IIRC I tried the 'don't think too much' angle back in 2002. It's about as effective as 'just stop breathing' Coming to that conclusion is growth though. Accepting inevitabilities.

I now delve in over-thinking daily almost as much as I want to. I've begun trying various forms of higher self-awareness, meditations, I guess. The altered state of awareness that marijuana has given me on occasion has helped. That I'm addicted to the stuff doesn't. I'm exploring Buddhism.
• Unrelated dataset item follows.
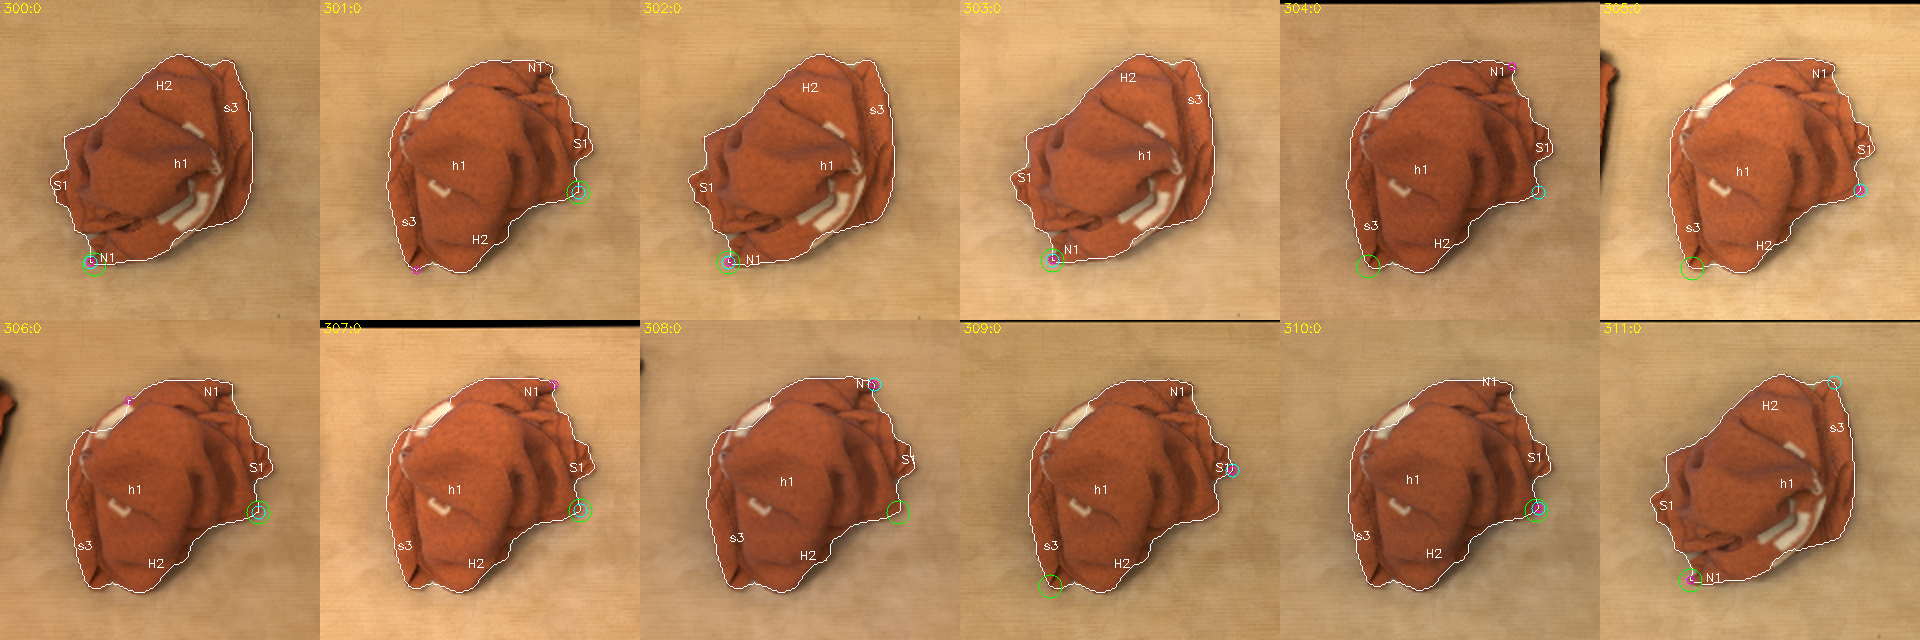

My over-thinking has lead me to explore concepts of religion, philosophy. It's resulted in a paradigm-shift. By paradigm-shift I mean that things that I have taken as truth or reality, has shifted. 'I' here is my thought process. It's like I'm a decision-tree, each thought returns true or false, leads to a new pathway for a new thought. So it's like changing a switch high up on the decision tree, the paradigm shift. It's trying to reset, or create aknew, everything that I knew under the old paradigm, and fitting into the new one.

Oh yeah I recently read stuff supporting my idea that pesticides promote mental illness. A few studies working with farmers. Other things just ideas of exactly how specific pesticides interact with the body to possibly create the altered function that leads to depression and anxiety, things that are testable. Not that this is particularly useful right now.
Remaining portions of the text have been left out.